Death Row prisoners 'volunteer' to die

Late in 1997, Arizona began moving Death Row prisoners to a super-maximum security facility. There, prisoners are held in small, separate cells for 23 hours a day with almost no interaction with other human beings.

In Florida, prison officials recently added a heavy mesh to the outside of Death Row cells so prisoners can no longer see out. In November 1999, prisoners were given a memo which read: "Effective Monday, Nov. 29, 1999, standard ink pens and pencils are now considered contraband."

In Oklahoma, which led the U.S. with 18 executions in 2001 (due, in large part, to laboratory evidence manufactured by now-disgraced police chemist Joyce Gilchrist), Death Row prisoners are housed in an underground facility where they never see direct sunlight.

In Texas, condemned men were previously held at the O. B. Ellis State Prison in Huntsville where they could work, four hours a day, see out of their cells, and enjoy recreation together. In 1999, a few months after an unsuccessful escape by seven Death Row prisoners, the condemned men were moved 70 miles east to Allan B. Polunsky State Prison at Livingston. There, they are locked up virtually all the time, have no view out of their cells, and make only brief, solitary visits to the recreation yard. (Texas' condemned women are held in a separate prison near Gatesville.)

As conditions on the nation's Death Rows become less humane, more and more prisoners are asking to be executed early. Death penalty opponents believe that the tough conditions and the virtual isolation from human contact are pushing prisoners so far into depression and mental illness that death becomes an attractive option.

Late in 2001, there were approximately 3,700 men and women on Death Rows in 38 states and in the federal prison system.

According to Amnesty International, 90 people had "volunteered" for execution since the U.S. Supreme Court removed the barriers to capital punishment in 1976. Two-thirds of these "voluntary" executions were carried out since 1994. Many lawyers working on death penalty cases point to the increasingly harsh environment on Death Row as the primary reason for the jump in voluntary executions.

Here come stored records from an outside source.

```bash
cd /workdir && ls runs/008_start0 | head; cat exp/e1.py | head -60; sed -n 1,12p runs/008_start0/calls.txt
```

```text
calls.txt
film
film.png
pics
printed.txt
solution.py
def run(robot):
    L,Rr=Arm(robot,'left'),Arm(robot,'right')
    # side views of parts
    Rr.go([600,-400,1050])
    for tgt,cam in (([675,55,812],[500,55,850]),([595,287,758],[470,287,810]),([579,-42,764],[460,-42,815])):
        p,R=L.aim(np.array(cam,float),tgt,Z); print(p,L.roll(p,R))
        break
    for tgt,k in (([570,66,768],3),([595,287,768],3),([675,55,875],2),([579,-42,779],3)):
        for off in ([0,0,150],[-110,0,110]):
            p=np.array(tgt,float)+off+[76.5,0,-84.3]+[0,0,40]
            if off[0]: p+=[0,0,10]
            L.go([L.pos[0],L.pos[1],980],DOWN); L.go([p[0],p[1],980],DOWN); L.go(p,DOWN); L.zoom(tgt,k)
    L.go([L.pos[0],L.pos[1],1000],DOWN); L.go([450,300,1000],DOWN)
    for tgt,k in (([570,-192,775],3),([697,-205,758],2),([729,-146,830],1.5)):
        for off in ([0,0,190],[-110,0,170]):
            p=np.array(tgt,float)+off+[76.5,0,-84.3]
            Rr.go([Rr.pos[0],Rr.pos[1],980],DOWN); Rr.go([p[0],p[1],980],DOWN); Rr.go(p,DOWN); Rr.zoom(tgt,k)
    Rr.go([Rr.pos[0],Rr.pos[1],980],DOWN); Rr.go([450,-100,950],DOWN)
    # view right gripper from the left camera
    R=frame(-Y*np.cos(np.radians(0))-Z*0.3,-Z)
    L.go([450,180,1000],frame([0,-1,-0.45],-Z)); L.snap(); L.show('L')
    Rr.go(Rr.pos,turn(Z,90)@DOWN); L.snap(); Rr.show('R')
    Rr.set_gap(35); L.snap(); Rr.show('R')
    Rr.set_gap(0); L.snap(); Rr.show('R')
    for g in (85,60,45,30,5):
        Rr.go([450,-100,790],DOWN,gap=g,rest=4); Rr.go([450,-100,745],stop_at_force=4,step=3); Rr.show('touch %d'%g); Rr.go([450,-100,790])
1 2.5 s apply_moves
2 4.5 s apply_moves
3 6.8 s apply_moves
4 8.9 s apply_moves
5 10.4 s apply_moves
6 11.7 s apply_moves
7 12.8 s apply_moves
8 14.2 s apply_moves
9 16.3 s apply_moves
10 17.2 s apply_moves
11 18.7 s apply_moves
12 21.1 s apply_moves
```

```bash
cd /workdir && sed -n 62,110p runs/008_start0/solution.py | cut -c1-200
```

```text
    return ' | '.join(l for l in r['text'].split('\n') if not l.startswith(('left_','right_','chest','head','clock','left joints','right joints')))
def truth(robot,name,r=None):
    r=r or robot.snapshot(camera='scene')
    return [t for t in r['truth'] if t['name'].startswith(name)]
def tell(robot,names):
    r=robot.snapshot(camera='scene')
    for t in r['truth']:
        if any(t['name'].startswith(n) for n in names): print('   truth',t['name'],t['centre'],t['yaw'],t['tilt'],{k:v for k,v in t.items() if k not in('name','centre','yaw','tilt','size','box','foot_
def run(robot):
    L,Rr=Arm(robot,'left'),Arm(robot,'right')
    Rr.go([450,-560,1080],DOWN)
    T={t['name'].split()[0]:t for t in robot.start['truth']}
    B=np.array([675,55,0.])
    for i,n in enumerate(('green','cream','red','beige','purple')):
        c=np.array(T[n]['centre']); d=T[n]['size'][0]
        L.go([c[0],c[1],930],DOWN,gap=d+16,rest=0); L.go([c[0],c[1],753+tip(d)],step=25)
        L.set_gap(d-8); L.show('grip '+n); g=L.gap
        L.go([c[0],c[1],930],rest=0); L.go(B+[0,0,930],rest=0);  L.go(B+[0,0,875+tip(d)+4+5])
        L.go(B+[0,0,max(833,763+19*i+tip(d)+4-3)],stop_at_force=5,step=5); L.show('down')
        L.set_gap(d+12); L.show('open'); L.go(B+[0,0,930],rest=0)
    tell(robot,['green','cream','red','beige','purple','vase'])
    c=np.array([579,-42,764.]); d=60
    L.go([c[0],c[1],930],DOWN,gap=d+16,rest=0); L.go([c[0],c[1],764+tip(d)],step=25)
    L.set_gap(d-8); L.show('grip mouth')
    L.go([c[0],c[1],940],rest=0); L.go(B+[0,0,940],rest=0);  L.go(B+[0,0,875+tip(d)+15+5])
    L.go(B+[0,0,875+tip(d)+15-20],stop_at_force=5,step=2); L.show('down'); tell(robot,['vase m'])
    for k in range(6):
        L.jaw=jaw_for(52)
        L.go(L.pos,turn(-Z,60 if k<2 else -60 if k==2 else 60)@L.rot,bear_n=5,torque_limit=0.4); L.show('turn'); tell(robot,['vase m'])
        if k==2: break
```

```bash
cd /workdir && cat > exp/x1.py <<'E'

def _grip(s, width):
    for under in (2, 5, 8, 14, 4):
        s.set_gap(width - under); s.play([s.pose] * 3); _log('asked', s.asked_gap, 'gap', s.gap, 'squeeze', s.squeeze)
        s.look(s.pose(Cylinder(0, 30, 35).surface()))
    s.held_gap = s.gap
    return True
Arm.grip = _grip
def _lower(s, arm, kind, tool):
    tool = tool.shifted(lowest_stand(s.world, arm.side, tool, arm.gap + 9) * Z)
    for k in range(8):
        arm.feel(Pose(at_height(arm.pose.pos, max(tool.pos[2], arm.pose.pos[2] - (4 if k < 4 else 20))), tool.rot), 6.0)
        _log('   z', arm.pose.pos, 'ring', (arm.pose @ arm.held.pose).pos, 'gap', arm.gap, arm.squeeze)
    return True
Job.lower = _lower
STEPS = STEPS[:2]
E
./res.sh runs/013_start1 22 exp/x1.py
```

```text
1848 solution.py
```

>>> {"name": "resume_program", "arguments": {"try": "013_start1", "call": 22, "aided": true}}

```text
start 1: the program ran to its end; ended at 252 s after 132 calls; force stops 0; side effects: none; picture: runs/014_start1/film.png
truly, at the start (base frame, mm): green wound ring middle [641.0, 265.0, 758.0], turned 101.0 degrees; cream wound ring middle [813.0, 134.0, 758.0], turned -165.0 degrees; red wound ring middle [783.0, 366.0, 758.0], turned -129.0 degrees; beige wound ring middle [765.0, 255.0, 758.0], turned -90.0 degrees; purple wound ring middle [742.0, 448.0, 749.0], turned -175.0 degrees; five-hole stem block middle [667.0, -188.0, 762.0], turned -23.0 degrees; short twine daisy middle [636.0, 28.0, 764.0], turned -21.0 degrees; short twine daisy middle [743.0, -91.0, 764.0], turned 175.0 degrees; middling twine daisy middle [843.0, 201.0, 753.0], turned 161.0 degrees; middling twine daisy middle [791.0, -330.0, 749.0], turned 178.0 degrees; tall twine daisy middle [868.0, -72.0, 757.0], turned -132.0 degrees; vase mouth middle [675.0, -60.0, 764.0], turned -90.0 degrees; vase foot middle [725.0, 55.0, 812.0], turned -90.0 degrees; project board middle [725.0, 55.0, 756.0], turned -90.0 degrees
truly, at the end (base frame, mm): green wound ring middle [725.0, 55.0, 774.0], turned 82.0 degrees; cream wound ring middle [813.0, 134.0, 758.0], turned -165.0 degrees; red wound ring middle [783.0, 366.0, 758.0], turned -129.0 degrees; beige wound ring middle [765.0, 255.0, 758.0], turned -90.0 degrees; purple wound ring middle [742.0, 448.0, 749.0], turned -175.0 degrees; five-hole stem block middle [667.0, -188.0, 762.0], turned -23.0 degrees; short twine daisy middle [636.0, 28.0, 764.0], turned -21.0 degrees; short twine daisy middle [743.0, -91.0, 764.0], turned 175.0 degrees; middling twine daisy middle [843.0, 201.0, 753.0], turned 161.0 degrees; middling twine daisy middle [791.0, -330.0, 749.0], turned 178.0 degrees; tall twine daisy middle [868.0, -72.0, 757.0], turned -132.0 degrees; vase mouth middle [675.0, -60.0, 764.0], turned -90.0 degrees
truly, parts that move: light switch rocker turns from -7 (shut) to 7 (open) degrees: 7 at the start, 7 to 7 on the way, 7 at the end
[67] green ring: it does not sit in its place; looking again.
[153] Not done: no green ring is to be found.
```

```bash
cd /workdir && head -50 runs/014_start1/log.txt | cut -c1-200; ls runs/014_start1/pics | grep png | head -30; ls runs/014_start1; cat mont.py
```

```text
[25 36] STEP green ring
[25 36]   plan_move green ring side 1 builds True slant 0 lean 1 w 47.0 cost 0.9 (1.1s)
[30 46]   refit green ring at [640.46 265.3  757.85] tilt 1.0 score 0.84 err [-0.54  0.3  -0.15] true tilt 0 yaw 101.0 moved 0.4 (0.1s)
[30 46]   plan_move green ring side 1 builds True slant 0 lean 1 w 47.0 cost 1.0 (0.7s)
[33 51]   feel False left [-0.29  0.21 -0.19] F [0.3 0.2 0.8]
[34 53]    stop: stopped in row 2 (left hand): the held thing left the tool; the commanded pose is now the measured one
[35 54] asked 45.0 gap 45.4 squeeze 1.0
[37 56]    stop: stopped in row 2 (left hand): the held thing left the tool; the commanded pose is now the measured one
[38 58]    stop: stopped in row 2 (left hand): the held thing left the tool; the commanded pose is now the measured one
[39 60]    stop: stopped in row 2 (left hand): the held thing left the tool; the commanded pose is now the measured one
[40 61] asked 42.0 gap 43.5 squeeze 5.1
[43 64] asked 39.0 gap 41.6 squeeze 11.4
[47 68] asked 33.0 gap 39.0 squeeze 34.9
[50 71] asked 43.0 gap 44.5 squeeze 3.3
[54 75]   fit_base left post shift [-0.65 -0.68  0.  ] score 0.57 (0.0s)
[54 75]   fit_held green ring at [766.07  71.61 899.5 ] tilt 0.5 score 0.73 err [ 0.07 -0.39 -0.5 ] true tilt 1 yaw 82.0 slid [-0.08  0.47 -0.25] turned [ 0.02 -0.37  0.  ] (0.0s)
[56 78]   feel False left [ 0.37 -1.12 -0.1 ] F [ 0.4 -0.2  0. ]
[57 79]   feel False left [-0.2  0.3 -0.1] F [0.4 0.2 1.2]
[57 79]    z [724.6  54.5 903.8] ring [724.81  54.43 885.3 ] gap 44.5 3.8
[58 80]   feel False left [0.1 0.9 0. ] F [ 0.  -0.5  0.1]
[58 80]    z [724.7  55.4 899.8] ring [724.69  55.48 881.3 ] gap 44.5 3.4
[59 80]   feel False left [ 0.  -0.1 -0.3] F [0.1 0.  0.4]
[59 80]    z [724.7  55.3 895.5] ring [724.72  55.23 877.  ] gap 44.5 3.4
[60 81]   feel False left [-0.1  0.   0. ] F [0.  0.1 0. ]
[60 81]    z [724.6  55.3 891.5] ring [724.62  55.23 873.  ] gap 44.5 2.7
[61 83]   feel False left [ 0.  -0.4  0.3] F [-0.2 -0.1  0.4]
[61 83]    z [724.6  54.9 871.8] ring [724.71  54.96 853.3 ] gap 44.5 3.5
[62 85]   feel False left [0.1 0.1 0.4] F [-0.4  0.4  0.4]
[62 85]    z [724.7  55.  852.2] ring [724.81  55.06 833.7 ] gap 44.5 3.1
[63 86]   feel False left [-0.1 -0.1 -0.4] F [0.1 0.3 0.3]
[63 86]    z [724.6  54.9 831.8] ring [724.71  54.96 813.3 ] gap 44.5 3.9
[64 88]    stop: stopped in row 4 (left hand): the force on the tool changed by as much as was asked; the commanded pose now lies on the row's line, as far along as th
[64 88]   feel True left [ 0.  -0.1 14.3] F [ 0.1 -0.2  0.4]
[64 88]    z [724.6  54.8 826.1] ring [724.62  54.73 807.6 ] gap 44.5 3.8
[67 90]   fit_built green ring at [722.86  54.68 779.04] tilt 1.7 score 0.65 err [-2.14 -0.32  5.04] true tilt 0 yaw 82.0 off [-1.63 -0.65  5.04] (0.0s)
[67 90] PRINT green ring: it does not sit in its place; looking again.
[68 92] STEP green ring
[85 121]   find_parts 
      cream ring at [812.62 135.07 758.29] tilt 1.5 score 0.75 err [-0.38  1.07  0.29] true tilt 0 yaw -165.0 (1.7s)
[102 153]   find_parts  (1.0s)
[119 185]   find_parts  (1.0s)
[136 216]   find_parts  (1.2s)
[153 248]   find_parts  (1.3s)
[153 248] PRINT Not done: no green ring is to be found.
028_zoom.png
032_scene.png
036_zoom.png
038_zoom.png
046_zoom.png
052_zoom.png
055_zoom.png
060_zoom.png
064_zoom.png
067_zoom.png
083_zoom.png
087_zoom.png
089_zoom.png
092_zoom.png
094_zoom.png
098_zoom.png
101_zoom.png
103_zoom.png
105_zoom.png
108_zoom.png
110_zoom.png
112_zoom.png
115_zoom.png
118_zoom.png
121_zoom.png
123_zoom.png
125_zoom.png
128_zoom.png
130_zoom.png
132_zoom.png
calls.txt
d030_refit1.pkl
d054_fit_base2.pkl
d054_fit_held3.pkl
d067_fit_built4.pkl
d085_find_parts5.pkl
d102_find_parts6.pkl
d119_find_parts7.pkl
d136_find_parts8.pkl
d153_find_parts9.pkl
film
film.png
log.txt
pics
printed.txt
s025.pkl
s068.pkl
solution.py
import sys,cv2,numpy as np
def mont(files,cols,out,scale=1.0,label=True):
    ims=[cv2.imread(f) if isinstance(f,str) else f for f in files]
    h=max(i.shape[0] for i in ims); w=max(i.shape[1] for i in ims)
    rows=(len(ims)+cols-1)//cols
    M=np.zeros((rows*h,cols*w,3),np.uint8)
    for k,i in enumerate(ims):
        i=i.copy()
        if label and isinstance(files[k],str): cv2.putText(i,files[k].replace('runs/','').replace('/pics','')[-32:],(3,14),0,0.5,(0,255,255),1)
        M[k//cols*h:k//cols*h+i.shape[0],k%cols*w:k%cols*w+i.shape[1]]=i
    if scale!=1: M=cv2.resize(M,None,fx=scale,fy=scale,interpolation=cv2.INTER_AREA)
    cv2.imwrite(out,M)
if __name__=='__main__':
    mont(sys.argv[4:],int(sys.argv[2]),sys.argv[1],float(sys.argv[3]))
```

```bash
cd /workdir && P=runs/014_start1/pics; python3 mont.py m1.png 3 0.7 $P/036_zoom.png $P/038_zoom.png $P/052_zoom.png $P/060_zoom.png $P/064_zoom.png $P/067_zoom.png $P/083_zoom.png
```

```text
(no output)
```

An Arizona lawyer who asked not to be named commented on the situation in his state: "At some point, prisoners can no longer live like that and still be human or feel human emotions. An inner deadness sets in. The environment on Death Row not only makes you want to die but gives you the feeling you have no choice."

A former guard on Texas' Death Row said he understood why prisoners wanted to die. "Quite a few of them feel that way and I don't blame them. They are treated inhumanely,'' said the guard, who resigned late last year because he found the work distasteful.

Yolanda Torres, a Texas death penalty defense lawyer, said: "With inadequate medical and psychiatric attention, I have seen rapid deterioration and personality changes in these men which is what's leading to volunteerism."

"It's distressing that the only time you can get what amounts to a state-assisted suicide in the U.S. is on Death Row," noted Abrabam Bonowitz, director of Floridians for Alternatives to the Death Penalty. At last count, four voluntary executions were in the Florida pipeline.